Stories of lives changed, transformed. Where challenges have been met, and outreach provided. Where food is fed to the hungry, where children are clothed in material items and more importantly, in love.

It is a road that stretches back to buildings filled with laughter, open arms, and a community that had love for these children long before they arrived – these children, who traveled halfway around the world to find a family. To find hope, security, a sense of belonging.

Bridges of Faith

nestled off County Road 383 in Billingsley, Alabama, provides this. It offers an educational cultural exchange program for Ukranian orphans while at the same time networking with local families and homes.

Since 2010, more than 150 children have been adopted through this ministry. The first group arrived in December of that first year. The most recent group of children from the Kiev region landed the end of July, and will remain through August.

“Most of these kids were removed from their home for serious abuse – passive or active,” said Bridges of Faith founder Tom Benz. “To assume they’re going to emerge from an orphanage and create a healthy, reasonable life… it’s unreasonable to think that.

“They first and foremost will understand they have a Heavenly Father who will never leave them or forsake them. And that they can understand a better way to live out their lives based on that understanding. The wonderful answer for many kids is that when they come here, they find a forever family.”

While Covid halted children from traveling to BridgeStone’s 140-acre prayer and retreat center for the past 18 months, it has been the norm that children visit the center three times each year.

And for the Bridges of Faith ministry to visit them in return.

The BoF community surrounds the children in love. Many of the orphans have never seen a healthy family or good relationship, and without intervention, Benz said, when the orphans finish high school and are released into the world, about 10% of them commit suicide within a year.

More than 10% go to prison, and only 10% create a reasonable life. Six of ten girls are trafficked, Benz said.
Bridges of Faith International has been involved in mission work in Ukraine since 1995 and sponsors children to come to Alabama. While on the retreat grounds, they stay in the Centerpoint Lodge, which was built by Centerpoint Fellowship Church in Prattville, and includes 12 bedrooms.

Twelve bedrooms. Each child receives their own room.

“We were of course really sad that Covid shut us down from bringing kids here for a year and a half,” Benz said. “We were able to continue helping kids in Ukraine through programs for kids at their own orphanages, including Christmas gifts sent to orphanages with a presentation of the Gospel. Also, we were able to provide Ukrainian orphanages with food and medicine when they had a shortage. We were really, really grateful for that.”

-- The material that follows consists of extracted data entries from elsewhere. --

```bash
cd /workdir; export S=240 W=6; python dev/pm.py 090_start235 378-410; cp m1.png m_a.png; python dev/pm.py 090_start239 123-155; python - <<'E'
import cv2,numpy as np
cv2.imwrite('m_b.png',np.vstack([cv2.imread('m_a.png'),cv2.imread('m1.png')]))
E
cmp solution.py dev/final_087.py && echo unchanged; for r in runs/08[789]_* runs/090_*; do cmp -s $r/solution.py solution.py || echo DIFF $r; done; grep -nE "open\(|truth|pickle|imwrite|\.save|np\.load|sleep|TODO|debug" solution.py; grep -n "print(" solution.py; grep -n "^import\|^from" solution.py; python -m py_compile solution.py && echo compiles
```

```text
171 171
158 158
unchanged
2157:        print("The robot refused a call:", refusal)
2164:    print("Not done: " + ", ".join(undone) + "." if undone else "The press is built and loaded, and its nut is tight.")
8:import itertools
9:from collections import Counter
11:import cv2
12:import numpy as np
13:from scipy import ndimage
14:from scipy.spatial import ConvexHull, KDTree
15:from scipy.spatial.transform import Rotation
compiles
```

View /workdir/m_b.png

A group of 11 children who recently arrived will spend several days at BridgeStone before living with families in the area. They will remain in the region before returning for school in Ukraine by September 1.

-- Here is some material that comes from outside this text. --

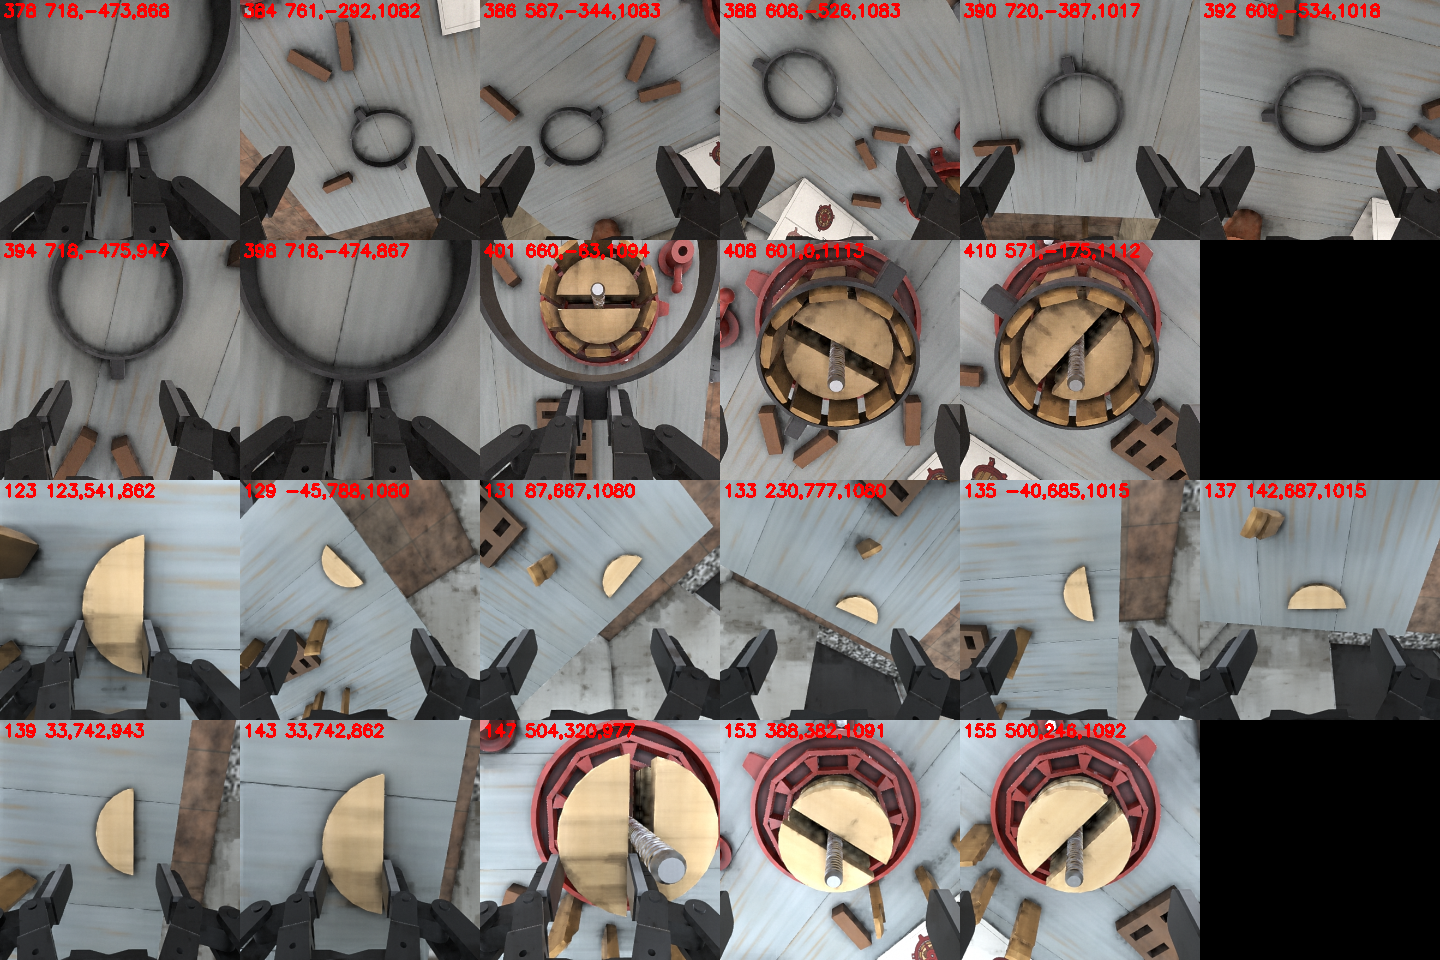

While here, the community can help financially. They can also visit the orphans and learn about the program at a banquet near the end of August at Christchurch. It would be an opportunity, Benz said, to become a host family at Christmastime.

“What we like to do is ‘friendraising’ to see if people would like to get acquainted with the children and program, and see if there’s a way people can volunteer or become a host at Christmas,” Benz said. “That would be amazing. If this piques someone’s interest, we would love to pursue those people.”

Host families, said director of ministry Nancy Elizabeth Benz, don’t have to have adoption in mind when housing the children.

“We have men and women at 70-something years old hosting,” she said.

And even without host families the past year and a half, the Benz couple said there are five children in the process of being adopted, a situation Tom Benz said is amazing.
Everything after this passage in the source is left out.